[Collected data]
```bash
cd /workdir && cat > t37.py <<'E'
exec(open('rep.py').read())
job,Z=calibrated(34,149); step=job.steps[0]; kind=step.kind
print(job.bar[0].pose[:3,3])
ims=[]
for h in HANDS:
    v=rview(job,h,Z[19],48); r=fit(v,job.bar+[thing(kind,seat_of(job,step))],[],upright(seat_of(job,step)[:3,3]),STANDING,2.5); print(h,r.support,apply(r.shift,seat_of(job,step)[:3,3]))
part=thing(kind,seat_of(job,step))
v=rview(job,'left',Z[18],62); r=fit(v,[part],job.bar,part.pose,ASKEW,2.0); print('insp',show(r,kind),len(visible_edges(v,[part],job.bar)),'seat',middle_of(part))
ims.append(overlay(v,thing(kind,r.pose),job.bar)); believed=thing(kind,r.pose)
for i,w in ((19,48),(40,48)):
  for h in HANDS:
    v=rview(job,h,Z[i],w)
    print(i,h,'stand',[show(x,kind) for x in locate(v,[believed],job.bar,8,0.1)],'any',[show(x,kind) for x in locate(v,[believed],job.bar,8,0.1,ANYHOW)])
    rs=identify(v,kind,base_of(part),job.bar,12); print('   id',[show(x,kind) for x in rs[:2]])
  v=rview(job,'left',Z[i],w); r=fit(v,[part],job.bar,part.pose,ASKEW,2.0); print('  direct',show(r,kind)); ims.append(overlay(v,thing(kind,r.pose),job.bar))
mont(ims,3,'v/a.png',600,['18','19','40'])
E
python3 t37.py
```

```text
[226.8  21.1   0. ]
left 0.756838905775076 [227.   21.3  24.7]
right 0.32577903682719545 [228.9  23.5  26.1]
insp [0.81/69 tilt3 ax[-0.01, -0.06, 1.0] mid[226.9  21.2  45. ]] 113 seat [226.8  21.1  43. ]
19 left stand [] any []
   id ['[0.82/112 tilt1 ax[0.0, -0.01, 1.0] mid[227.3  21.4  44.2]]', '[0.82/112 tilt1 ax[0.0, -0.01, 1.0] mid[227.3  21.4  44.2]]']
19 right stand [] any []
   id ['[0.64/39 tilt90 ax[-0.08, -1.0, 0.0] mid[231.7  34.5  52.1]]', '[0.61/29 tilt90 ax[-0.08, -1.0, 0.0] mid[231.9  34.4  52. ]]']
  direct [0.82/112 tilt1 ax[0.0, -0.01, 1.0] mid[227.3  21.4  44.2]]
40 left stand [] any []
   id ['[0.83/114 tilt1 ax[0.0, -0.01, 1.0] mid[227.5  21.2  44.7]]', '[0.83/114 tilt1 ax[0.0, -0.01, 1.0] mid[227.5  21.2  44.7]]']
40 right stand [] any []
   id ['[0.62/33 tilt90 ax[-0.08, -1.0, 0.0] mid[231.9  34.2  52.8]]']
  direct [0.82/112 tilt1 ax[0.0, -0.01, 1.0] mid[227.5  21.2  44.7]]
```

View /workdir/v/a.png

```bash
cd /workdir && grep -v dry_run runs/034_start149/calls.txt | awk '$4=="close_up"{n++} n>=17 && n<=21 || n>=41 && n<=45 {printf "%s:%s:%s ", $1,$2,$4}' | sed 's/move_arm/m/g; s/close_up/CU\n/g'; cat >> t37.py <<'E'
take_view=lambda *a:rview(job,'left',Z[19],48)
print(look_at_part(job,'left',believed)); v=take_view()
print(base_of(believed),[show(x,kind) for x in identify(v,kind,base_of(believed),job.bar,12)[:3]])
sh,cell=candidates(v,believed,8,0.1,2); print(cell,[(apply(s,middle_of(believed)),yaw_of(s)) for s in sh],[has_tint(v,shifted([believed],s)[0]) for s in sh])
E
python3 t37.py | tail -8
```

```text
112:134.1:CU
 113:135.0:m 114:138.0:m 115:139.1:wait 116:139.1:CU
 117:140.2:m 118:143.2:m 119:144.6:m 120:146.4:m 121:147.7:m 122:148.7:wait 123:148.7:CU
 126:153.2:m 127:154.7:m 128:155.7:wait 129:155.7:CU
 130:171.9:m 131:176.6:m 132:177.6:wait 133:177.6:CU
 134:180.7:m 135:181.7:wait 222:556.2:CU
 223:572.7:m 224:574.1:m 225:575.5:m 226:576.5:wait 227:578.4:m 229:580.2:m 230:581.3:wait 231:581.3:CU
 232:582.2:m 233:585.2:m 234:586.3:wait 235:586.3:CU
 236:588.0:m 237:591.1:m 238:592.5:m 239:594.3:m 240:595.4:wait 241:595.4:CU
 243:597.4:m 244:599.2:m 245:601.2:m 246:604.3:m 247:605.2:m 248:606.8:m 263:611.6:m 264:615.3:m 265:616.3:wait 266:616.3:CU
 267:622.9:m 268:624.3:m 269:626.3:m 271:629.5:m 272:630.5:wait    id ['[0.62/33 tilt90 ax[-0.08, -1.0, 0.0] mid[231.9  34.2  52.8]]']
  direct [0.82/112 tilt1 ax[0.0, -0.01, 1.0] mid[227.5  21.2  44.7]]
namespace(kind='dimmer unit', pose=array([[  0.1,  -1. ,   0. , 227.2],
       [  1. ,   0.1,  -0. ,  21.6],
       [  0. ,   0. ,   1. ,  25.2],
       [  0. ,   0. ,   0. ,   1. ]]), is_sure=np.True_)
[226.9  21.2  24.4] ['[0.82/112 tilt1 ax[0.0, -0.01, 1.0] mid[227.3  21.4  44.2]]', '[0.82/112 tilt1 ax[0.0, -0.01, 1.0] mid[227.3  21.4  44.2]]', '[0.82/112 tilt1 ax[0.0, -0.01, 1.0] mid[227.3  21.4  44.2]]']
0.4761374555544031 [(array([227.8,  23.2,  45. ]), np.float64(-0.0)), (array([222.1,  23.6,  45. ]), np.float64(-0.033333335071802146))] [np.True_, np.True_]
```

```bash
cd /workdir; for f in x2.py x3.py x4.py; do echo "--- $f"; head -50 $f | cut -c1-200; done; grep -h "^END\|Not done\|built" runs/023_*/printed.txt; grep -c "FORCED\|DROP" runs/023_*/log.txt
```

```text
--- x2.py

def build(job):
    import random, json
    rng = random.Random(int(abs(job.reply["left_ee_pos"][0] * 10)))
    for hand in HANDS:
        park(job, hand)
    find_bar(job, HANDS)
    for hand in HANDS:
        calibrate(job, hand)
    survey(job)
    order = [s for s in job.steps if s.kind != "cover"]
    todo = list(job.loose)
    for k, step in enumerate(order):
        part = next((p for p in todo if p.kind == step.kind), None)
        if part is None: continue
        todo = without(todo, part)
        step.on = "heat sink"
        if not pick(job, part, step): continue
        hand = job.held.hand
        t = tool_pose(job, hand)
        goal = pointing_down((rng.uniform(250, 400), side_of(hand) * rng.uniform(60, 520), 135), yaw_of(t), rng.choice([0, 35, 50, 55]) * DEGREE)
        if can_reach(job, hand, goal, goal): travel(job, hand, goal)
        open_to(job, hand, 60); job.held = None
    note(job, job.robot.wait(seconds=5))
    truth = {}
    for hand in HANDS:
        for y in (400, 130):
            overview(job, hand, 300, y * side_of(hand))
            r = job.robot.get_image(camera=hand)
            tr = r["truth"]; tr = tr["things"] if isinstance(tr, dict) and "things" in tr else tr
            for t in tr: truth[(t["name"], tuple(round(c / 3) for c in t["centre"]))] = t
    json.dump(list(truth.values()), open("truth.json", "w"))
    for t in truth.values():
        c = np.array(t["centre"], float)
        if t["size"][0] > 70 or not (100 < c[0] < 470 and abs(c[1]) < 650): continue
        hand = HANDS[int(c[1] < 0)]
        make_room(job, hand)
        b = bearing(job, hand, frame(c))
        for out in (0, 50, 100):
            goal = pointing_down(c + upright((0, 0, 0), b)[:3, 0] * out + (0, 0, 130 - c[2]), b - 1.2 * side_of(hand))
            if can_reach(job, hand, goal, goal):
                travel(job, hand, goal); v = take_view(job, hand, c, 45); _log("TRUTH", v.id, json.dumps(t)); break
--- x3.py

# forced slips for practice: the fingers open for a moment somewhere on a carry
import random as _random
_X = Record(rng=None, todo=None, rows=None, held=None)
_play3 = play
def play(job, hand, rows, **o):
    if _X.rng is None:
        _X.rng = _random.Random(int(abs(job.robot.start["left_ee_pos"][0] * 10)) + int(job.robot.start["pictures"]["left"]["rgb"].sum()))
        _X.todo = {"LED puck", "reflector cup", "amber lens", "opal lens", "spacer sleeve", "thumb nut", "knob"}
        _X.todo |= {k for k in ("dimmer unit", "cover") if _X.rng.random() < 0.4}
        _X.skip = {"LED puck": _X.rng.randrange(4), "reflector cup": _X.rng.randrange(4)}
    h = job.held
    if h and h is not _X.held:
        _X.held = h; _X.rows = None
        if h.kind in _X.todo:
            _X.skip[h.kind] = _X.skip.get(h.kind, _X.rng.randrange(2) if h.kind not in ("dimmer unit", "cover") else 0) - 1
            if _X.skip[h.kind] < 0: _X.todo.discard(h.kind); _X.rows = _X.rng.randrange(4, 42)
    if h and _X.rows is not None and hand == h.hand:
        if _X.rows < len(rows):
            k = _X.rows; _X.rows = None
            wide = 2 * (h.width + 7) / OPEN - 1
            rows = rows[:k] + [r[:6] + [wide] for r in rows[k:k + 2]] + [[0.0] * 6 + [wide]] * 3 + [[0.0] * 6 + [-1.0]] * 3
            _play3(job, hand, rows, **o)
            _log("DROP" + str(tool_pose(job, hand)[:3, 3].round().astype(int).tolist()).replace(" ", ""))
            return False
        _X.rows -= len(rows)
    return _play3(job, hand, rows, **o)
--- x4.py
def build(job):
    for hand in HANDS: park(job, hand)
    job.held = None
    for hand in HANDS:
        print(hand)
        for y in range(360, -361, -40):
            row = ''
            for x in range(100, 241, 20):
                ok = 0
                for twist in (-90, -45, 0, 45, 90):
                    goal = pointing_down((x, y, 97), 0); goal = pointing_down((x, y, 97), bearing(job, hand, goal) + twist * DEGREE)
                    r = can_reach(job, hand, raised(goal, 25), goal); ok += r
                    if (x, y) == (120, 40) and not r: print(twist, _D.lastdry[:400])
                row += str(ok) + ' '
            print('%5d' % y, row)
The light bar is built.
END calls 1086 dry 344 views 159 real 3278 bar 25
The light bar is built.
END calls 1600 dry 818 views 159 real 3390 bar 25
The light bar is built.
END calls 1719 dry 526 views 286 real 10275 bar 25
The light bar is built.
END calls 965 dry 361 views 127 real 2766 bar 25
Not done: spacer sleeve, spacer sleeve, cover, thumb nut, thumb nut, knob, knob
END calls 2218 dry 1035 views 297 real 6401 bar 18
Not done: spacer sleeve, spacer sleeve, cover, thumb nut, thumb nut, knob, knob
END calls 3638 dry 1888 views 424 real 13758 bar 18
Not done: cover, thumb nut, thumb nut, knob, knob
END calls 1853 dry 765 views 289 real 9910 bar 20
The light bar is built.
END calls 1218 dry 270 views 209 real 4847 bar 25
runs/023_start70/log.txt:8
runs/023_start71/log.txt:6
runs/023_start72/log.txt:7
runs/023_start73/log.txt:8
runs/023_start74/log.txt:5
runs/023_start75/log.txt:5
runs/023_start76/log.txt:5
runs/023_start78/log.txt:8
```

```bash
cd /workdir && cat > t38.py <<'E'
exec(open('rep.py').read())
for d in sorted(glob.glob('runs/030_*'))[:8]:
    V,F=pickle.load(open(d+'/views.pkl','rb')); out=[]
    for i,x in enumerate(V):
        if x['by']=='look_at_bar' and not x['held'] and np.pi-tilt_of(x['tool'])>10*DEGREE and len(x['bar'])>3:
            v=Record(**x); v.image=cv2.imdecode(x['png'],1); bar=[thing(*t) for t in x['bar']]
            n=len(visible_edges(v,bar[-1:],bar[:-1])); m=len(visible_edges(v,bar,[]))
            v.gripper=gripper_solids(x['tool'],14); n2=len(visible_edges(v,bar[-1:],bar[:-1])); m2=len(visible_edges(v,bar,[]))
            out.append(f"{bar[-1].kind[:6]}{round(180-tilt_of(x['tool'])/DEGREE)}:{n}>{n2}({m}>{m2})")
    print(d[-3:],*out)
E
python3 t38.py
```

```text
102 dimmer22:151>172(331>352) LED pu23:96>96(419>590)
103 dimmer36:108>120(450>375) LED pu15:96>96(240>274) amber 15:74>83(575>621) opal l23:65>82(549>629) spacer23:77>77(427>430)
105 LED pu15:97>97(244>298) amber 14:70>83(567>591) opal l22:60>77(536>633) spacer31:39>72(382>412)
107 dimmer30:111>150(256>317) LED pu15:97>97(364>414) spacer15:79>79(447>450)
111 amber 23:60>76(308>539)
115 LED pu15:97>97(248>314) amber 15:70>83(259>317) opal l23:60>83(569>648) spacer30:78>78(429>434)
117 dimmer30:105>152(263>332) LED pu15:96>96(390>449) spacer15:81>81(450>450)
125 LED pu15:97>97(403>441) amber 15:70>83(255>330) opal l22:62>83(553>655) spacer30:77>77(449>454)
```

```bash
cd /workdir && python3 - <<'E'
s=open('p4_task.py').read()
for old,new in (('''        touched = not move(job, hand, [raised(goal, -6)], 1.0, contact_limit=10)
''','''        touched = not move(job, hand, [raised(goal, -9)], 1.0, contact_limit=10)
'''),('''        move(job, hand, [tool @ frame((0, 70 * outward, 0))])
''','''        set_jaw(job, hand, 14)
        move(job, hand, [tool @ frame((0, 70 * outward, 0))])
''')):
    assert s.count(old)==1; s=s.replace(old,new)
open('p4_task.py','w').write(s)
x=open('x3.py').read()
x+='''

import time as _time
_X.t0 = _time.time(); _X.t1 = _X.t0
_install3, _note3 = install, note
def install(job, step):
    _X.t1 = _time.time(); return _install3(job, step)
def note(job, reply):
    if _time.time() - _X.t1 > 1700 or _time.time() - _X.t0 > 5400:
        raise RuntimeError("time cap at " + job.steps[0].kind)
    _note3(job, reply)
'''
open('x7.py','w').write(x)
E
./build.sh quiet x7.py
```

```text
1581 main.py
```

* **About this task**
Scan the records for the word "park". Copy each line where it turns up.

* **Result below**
        park(job, hand)
    for hand in HANDS: park(job, hand)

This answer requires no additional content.